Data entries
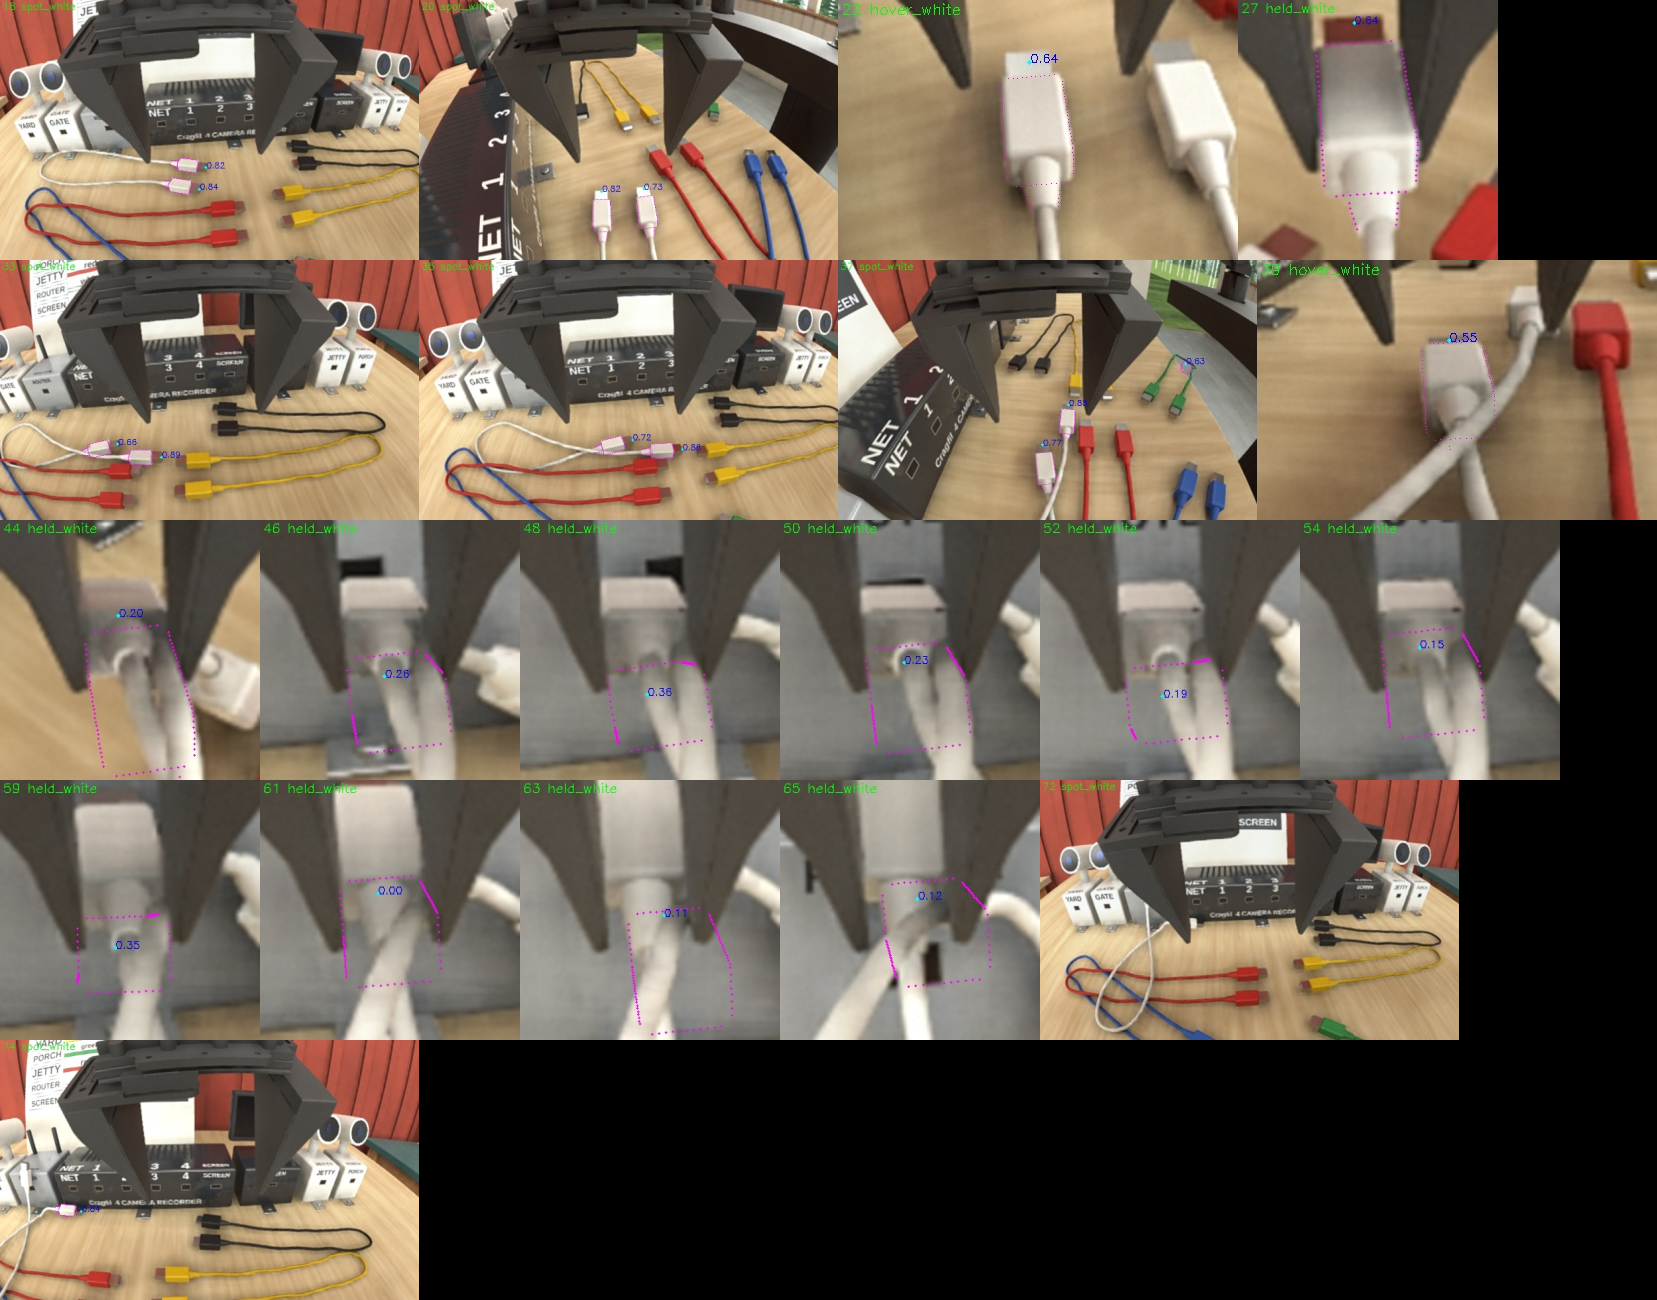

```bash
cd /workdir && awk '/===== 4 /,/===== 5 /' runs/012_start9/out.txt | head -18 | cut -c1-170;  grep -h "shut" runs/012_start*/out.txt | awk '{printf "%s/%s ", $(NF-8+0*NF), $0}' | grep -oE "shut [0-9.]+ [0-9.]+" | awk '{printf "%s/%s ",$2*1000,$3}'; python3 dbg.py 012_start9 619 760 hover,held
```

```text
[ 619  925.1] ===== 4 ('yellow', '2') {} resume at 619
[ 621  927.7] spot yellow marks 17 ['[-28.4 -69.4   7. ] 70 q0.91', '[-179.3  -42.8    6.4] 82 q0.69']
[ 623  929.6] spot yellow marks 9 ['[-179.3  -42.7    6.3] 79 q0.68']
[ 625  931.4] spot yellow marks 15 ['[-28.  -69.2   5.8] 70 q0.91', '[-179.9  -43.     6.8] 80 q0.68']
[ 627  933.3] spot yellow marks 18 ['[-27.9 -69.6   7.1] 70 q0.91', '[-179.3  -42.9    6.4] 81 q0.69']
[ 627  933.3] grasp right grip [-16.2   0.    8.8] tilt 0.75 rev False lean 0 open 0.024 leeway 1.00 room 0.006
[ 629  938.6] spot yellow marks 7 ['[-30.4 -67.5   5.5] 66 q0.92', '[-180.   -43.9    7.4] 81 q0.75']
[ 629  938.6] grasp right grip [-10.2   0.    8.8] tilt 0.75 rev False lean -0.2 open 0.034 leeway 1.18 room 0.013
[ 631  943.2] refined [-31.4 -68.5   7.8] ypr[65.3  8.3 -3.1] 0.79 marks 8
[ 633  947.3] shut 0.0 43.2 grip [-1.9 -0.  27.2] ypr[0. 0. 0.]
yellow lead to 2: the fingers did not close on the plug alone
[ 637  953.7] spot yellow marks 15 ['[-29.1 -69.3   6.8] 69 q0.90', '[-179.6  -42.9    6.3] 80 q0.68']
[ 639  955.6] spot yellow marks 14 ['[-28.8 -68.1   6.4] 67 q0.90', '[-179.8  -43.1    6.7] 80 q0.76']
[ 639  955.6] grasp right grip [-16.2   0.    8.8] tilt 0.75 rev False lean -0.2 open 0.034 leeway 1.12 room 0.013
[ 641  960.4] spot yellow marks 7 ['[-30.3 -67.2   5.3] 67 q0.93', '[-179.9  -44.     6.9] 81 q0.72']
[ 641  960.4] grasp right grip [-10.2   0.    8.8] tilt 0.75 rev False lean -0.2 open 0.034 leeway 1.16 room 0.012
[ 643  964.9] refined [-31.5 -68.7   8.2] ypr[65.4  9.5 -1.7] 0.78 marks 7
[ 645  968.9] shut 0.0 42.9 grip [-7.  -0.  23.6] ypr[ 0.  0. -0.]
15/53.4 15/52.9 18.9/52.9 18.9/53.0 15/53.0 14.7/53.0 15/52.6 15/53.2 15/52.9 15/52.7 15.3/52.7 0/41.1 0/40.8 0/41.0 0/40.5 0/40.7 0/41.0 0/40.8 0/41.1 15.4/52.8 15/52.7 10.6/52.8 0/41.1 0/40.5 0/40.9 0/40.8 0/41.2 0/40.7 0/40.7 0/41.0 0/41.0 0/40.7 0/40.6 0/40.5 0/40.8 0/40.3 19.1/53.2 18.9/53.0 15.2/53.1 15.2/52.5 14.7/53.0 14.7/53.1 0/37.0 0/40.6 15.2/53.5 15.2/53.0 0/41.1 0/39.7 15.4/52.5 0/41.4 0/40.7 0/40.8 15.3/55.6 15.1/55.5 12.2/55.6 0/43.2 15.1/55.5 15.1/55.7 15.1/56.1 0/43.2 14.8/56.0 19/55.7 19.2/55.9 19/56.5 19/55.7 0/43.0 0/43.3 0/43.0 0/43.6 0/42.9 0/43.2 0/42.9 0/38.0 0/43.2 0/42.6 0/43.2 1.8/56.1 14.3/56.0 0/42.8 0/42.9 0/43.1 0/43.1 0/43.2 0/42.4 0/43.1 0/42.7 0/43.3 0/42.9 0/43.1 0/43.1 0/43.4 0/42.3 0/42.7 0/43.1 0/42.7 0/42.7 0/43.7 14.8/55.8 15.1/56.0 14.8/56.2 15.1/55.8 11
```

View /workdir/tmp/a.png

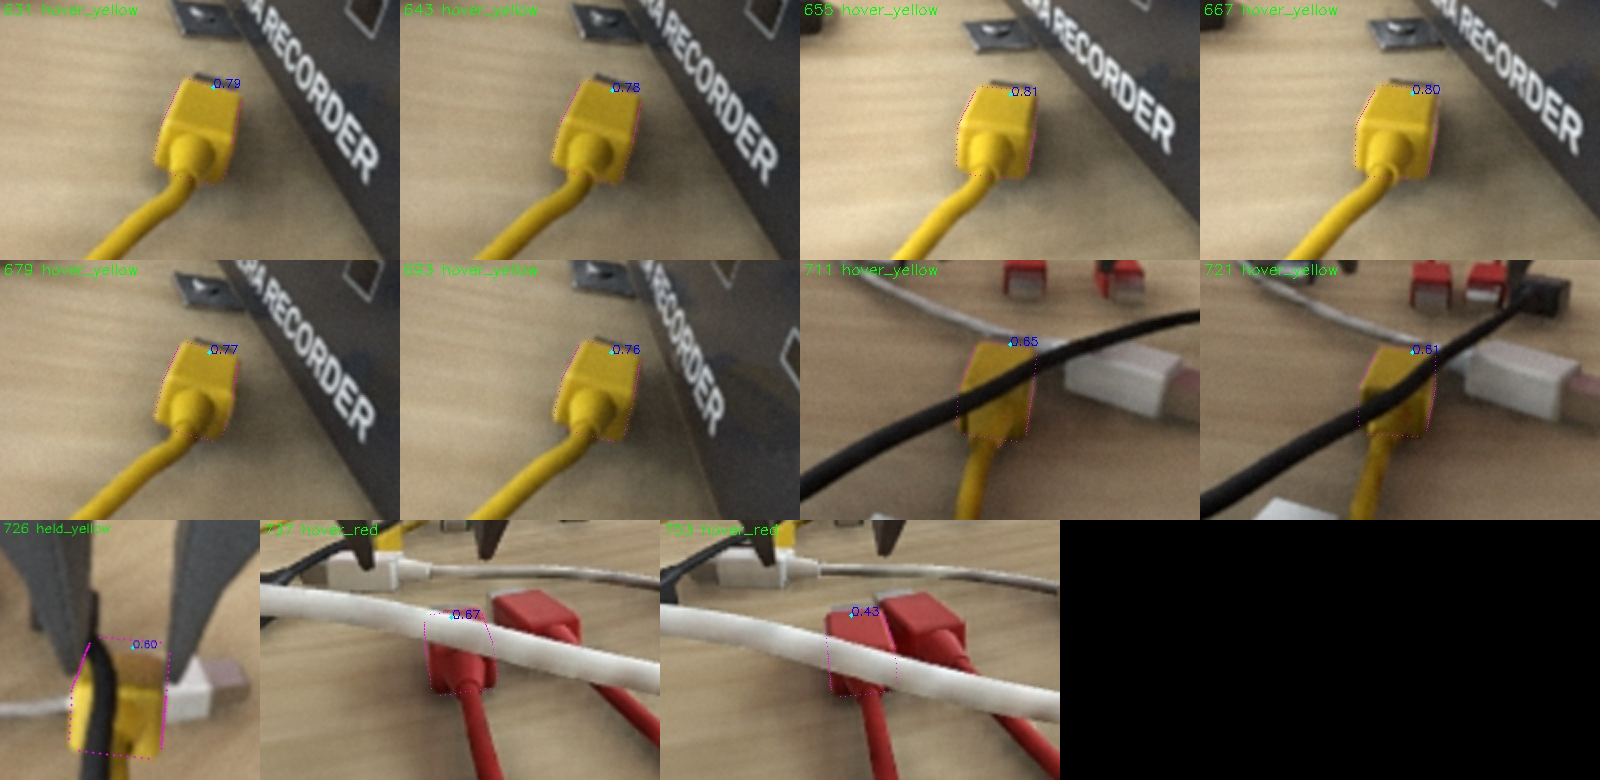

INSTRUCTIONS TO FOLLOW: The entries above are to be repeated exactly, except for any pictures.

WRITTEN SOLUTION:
```bash
cd /workdir && awk '/===== 4 /,/===== 5 /' runs/012_start9/out.txt | head -18 | cut -c1-170;  grep -h "shut" runs/012_start*/out.txt | awk '{printf "%s/%s ", $(NF-8+0*NF), $0}' | grep -oE "shut [0-9.]+ [0-9.]+" | awk '{printf "%s/%s ",$2*1000,$3}'; python3 dbg.py 012_start9 619 760 hover,held
```

```text
[ 619  925.1] ===== 4 ('yellow', '2') {} resume at 619
[ 621  927.7] spot yellow marks 17 ['[-28.4 -69.4   7. ] 70 q0.91', '[-179.3  -42.8    6.4] 82 q0.69']
[ 623  929.6] spot yellow marks 9 ['[-179.3  -42.7    6.3] 79 q0.68']
[ 625  931.4] spot yellow marks 15 ['[-28.  -69.2   5.8] 70 q0.91', '[-179.9  -43.     6.8] 80 q0.68']
[ 627  933.3] spot yellow marks 18 ['[-27.9 -69.6   7.1] 70 q0.91', '[-179.3  -42.9    6.4] 81 q0.69']
[ 627  933.3] grasp right grip [-16.2   0.    8.8] tilt 0.75 rev False lean 0 open 0.024 leeway 1.00 room 0.006
[ 629  938.6] spot yellow marks 7 ['[-30.4 -67.5   5.5] 66 q0.92', '[-180.   -43.9    7.4] 81 q0.75']
[ 629  938.6] grasp right grip [-10.2   0.    8.8] tilt 0.75 rev False lean -0.2 open 0.034 leeway 1.18 room 0.013
[ 631  943.2] refined [-31.4 -68.5   7.8] ypr[65.3  8.3 -3.1] 0.79 marks 8
[ 633  947.3] shut 0.0 43.2 grip [-1.9 -0.  27.2] ypr[0. 0. 0.]
yellow lead to 2: the fingers did not close on the plug alone
[ 637  953.7] spot yellow marks 15 ['[-29.1 -69.3   6.8] 69 q0.90', '[-179.6  -42.9    6.3] 80 q0.68']
[ 639  955.6] spot yellow marks 14 ['[-28.8 -68.1   6.4] 67 q0.90', '[-179.8  -43.1    6.7] 80 q0.76']
[ 639  955.6] grasp right grip [-16.2   0.    8.8] tilt 0.75 rev False lean -0.2 open 0.034 leeway 1.12 room 0.013
[ 641  960.4] spot yellow marks 7 ['[-30.3 -67.2   5.3] 67 q0.93', '[-179.9  -44.     6.9] 81 q0.72']
[ 641  960.4] grasp right grip [-10.2   0.    8.8] tilt 0.75 rev False lean -0.2 open 0.034 leeway 1.16 room 0.012
[ 643  964.9] refined [-31.5 -68.7   8.2] ypr[65.4  9.5 -1.7] 0.78 marks 7
[ 645  968.9] shut 0.0 42.9 grip [-7.  -0.  23.6] ypr[ 0.  0. -0.]
15/53.4 15/52.9 18.9/52.9 18.9/53.0 15/53.0 14.7/53.0 15/52.6 15/53.2 15/52.9 15/52.7 15.3/52.7 0/41.1 0/40.8 0/41.0 0/40.5 0/40.7 0/41.0 0/40.8 0/41.1 15.4/52.8 15/52.7 10.6/52.8 0/41.1 0/40.5 0/40.9 0/40.8 0/41.2 0/40.7 0/40.7 0/41.0 0/41.0 0/40.7 0/40.6 0/40.5 0/40.8 0/40.3 19.1/53.2 18.9/53.0 15.2/53.1 15.2/52.5 14.7/53.0 14.7/53.1 0/37.0 0/40.6 15.2/53.5 15.2/53.0 0/41.1 0/39.7 15.4/52.5 0/41.4 0/40.7 0/40.8 15.3/55.6 15.1/55.5 12.2/55.6 0/43.2 15.1/55.5 15.1/55.7 15.1/56.1 0/43.2 14.8/56.0 19/55.7 19.2/55.9 19/56.5 19/55.7 0/43.0 0/43.3 0/43.0 0/43.6 0/42.9 0/43.2 0/42.9 0/38.0 0/43.2 0/42.6 0/43.2 1.8/56.1 14.3/56.0 0/42.8 0/42.9 0/43.1 0/43.1 0/43.2 0/42.4 0/43.1 0/42.7 0/43.3 0/42.9 0/43.1 0/43.1 0/43.4 0/42.3 0/42.7 0/43.1 0/42.7 0/42.7 0/43.7 14.8/55.8 15.1/56.0 14.8/56.2 15.1/55.8 11
```

View /workdir/tmp/a.png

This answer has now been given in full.